Sementara itu, Fraksi Gerindra menyoroti pentingnya memasukkan pokok-pokok pikiran masyarakat ke dalam RPJMD, sebagai hasil aspirasi yang disampaikan melalui DPRD.
“RPJMD ini adalah dokumen strategis pembangunan lima tahun ke depan, sehingga harus menjadi acuan utama bagi semua pemangku kepentingan untuk mewujudkan visi Kabupaten Banjar yang lebih maju,” ujar perwakilan Fraksi Gerindra.
Usai penyampaian dari seluruh fraksi, rapat paripurna menyepakati bahwa Raperda RPJMD 2025–2029 dapat dilanjutkan ke tahapan pembahasan berikutnya.
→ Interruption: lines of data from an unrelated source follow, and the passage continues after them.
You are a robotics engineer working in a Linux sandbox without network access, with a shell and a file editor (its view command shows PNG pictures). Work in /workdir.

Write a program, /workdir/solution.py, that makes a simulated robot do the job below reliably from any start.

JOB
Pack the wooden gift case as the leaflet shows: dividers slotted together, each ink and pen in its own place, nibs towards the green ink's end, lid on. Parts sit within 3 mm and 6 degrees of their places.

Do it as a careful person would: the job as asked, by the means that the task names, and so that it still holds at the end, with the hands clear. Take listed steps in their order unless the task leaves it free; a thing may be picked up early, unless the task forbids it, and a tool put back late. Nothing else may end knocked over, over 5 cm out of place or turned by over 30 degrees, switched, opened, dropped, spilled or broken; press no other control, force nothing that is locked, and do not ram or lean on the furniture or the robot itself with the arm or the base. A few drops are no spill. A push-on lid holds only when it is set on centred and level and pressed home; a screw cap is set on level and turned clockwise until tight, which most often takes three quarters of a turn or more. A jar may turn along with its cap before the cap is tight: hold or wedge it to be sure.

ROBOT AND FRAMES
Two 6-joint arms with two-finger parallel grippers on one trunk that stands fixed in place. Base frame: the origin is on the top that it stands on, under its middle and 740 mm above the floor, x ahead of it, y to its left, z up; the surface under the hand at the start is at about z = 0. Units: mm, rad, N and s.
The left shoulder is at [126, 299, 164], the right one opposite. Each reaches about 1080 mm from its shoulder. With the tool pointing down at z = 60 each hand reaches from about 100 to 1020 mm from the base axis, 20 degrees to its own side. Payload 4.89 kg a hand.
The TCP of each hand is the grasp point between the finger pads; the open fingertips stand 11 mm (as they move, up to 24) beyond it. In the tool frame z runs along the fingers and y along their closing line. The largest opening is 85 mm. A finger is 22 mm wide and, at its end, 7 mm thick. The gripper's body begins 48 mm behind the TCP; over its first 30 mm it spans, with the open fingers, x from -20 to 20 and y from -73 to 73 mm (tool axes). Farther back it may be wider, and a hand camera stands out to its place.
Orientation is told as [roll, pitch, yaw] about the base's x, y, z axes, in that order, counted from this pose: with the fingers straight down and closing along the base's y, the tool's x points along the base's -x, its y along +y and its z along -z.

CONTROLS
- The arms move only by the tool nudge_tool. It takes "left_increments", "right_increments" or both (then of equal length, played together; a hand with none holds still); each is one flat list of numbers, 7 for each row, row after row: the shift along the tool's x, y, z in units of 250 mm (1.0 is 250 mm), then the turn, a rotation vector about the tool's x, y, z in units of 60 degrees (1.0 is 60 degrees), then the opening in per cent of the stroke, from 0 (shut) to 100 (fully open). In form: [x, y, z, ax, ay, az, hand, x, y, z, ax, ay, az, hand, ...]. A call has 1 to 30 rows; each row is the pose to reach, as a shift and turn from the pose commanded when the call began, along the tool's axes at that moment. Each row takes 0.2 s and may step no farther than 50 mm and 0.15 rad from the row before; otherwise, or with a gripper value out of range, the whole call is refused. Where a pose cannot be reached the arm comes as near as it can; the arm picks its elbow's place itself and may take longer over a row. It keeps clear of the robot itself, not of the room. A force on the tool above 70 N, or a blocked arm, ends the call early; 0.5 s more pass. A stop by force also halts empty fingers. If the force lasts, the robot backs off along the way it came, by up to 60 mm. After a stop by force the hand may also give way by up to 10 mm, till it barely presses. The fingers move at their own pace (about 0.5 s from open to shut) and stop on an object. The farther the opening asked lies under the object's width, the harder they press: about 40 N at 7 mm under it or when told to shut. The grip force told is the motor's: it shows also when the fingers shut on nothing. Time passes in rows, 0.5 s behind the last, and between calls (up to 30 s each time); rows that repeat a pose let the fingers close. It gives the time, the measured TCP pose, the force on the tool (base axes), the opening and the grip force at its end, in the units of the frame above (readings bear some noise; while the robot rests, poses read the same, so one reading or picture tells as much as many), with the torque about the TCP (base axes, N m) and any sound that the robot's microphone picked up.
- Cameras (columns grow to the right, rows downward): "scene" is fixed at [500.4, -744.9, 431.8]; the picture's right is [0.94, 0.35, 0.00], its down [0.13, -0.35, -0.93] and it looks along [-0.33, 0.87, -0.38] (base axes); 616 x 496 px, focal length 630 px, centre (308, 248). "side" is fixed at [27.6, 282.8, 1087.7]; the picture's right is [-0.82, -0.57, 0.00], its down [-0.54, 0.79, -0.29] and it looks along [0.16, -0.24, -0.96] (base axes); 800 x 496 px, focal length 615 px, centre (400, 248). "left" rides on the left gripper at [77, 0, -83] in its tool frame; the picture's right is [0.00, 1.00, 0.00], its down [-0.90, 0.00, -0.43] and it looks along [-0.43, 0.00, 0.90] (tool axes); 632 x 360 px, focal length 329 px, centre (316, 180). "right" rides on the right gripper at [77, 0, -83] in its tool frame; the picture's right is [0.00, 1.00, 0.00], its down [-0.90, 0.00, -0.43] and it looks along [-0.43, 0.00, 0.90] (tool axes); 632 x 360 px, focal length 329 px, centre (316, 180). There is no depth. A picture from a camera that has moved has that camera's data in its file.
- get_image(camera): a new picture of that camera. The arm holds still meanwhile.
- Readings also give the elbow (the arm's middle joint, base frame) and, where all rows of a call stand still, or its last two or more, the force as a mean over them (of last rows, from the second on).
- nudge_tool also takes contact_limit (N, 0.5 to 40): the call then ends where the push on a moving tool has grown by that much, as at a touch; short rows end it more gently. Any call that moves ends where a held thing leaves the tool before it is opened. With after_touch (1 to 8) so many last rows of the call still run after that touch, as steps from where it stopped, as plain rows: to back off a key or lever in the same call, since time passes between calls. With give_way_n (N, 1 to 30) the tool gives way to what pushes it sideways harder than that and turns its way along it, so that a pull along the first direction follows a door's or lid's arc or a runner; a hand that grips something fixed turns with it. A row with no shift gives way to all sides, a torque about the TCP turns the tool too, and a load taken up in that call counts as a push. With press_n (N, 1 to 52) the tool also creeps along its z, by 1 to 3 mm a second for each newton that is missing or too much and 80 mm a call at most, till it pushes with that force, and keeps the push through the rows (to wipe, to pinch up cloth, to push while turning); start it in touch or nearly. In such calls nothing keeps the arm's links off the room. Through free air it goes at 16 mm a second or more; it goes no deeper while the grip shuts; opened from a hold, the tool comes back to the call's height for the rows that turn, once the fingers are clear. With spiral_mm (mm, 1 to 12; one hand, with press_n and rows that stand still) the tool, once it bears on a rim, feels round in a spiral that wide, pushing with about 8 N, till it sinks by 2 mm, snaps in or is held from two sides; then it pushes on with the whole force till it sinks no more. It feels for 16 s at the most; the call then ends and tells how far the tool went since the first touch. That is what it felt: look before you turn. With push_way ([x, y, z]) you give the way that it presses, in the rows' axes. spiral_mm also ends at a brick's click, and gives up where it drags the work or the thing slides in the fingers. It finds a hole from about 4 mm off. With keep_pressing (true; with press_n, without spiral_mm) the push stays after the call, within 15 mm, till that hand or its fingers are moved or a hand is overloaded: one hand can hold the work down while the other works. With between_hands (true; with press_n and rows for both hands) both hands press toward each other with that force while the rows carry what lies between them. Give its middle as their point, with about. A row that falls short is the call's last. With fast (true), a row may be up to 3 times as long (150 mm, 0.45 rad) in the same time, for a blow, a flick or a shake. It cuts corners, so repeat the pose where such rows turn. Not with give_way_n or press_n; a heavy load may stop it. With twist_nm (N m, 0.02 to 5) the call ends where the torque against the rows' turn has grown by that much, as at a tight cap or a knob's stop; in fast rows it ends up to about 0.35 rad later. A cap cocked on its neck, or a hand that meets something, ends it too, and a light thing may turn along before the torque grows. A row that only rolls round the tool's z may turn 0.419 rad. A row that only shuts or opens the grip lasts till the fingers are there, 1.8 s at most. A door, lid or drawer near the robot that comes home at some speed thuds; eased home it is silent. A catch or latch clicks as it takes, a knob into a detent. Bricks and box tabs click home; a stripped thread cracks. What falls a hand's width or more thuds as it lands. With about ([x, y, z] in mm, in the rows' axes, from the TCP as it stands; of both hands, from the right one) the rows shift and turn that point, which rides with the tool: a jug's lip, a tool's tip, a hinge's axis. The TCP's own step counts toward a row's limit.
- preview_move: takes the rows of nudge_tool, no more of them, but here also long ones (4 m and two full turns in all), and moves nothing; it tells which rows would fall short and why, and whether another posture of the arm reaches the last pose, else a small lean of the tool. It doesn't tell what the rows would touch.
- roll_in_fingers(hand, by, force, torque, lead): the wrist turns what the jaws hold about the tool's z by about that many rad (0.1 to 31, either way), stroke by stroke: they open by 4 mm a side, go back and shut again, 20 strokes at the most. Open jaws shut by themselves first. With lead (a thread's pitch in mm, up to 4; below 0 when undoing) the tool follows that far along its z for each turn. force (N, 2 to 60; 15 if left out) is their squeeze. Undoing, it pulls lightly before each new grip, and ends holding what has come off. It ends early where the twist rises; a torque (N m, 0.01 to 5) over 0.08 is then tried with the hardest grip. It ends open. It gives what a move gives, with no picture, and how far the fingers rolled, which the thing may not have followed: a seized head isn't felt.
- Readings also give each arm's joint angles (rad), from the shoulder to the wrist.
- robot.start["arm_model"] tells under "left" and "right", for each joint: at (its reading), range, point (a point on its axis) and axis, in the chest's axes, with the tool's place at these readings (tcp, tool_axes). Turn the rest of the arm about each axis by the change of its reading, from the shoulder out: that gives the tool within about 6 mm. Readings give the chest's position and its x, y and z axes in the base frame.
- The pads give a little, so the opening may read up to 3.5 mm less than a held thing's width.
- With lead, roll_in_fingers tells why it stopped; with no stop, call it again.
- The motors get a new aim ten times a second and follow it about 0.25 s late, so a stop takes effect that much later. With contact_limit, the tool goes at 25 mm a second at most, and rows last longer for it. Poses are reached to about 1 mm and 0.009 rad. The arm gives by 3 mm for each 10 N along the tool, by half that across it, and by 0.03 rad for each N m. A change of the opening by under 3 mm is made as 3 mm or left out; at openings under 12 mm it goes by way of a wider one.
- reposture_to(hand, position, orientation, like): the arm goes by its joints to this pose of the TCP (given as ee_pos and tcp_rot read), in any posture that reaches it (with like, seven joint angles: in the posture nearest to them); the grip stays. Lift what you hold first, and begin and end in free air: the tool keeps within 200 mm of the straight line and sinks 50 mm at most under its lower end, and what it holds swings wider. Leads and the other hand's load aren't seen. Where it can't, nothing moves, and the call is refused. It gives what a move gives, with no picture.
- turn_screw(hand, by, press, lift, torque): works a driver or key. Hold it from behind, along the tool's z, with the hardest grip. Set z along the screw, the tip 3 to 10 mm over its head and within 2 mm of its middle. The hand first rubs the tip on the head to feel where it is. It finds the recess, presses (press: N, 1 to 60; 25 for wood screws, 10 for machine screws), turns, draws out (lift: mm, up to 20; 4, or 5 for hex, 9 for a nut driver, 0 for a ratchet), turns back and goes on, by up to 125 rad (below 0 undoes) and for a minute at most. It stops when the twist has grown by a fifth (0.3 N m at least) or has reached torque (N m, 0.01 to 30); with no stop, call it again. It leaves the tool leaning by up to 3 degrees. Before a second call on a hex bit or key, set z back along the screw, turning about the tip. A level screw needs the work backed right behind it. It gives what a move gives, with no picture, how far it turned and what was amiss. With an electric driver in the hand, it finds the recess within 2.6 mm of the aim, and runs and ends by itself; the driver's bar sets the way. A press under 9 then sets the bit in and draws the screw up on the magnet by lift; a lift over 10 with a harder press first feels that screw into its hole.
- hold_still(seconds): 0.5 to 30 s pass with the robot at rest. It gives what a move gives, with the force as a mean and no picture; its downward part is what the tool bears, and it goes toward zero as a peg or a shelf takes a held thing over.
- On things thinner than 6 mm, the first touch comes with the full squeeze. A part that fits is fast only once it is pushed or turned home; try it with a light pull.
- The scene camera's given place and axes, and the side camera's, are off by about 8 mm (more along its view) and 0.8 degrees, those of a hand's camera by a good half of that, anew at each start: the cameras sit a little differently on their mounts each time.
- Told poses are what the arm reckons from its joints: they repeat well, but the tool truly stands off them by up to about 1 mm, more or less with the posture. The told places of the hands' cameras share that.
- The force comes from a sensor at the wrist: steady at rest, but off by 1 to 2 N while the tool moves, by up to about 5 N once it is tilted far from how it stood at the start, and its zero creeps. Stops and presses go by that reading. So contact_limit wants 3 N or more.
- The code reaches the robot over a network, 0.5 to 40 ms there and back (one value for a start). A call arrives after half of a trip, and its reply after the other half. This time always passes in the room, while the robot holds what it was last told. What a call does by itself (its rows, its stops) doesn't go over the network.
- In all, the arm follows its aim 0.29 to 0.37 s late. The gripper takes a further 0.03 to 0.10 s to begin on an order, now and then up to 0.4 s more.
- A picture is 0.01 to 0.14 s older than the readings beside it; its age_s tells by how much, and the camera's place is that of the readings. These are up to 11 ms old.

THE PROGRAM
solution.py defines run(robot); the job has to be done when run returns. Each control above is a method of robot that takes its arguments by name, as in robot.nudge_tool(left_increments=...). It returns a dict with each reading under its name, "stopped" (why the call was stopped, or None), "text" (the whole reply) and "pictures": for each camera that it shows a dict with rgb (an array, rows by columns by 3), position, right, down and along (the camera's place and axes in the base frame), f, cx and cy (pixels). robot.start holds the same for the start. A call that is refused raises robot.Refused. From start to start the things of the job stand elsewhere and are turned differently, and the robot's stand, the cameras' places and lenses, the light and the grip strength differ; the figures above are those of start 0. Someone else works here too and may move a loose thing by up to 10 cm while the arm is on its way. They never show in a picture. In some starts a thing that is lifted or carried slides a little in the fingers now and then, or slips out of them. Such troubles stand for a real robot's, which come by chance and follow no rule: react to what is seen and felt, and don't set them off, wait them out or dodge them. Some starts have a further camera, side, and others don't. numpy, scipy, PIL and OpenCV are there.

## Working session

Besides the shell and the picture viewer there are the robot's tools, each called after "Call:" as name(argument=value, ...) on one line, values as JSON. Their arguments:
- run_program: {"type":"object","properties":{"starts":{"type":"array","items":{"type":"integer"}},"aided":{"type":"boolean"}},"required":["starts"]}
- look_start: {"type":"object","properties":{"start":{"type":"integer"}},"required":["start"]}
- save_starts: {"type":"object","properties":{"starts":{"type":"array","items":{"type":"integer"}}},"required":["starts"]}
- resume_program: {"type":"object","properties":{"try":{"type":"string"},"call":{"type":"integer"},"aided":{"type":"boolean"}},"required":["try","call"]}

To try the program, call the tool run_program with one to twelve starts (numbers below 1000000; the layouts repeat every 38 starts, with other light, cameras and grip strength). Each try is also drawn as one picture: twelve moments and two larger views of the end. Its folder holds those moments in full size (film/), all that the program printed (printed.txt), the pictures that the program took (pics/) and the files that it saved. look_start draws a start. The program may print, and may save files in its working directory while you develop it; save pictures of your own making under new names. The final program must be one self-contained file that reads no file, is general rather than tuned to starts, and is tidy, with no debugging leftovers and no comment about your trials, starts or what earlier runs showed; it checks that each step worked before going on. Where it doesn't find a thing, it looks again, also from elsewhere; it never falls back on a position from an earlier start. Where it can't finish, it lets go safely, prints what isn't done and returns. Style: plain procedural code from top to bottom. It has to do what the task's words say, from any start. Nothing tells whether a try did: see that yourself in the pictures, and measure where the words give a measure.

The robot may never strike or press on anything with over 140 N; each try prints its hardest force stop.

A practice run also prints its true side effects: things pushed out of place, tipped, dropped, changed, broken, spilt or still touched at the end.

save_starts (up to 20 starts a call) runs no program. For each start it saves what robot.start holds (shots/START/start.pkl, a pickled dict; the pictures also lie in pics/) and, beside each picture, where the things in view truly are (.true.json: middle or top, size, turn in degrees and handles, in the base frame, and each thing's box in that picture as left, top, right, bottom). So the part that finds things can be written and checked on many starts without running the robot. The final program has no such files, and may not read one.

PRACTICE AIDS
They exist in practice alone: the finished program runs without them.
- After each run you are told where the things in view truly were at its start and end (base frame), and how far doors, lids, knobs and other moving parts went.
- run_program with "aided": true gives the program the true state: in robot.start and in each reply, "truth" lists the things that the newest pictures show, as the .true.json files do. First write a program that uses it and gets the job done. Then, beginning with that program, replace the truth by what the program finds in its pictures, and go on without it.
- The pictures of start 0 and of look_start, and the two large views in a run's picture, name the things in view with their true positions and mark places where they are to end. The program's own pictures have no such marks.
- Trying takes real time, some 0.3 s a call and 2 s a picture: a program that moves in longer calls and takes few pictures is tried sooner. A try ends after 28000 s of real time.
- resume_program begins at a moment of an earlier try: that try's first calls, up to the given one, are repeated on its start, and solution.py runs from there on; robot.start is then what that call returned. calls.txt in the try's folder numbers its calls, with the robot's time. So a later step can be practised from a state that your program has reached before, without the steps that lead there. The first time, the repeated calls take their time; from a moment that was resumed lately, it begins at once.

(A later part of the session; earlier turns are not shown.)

Rapat paripurna kali ini juga diwarnai momen haru, mengingat ini merupakan rapat terakhir bagi Sekretaris DPRD Banjar, Aslam, yang memasuki masa purna tugas. Ia terlihat menyalami satu per satu anggota dewan, mengakhiri masa pengabdiannya dengan penuh penghormatan.
Suasana penuh apresiasi dan emosional menyelimuti akhir sidang, menandai dedikasi Aslam selama bertugas di lingkungan legislatif Kabupaten Banjar.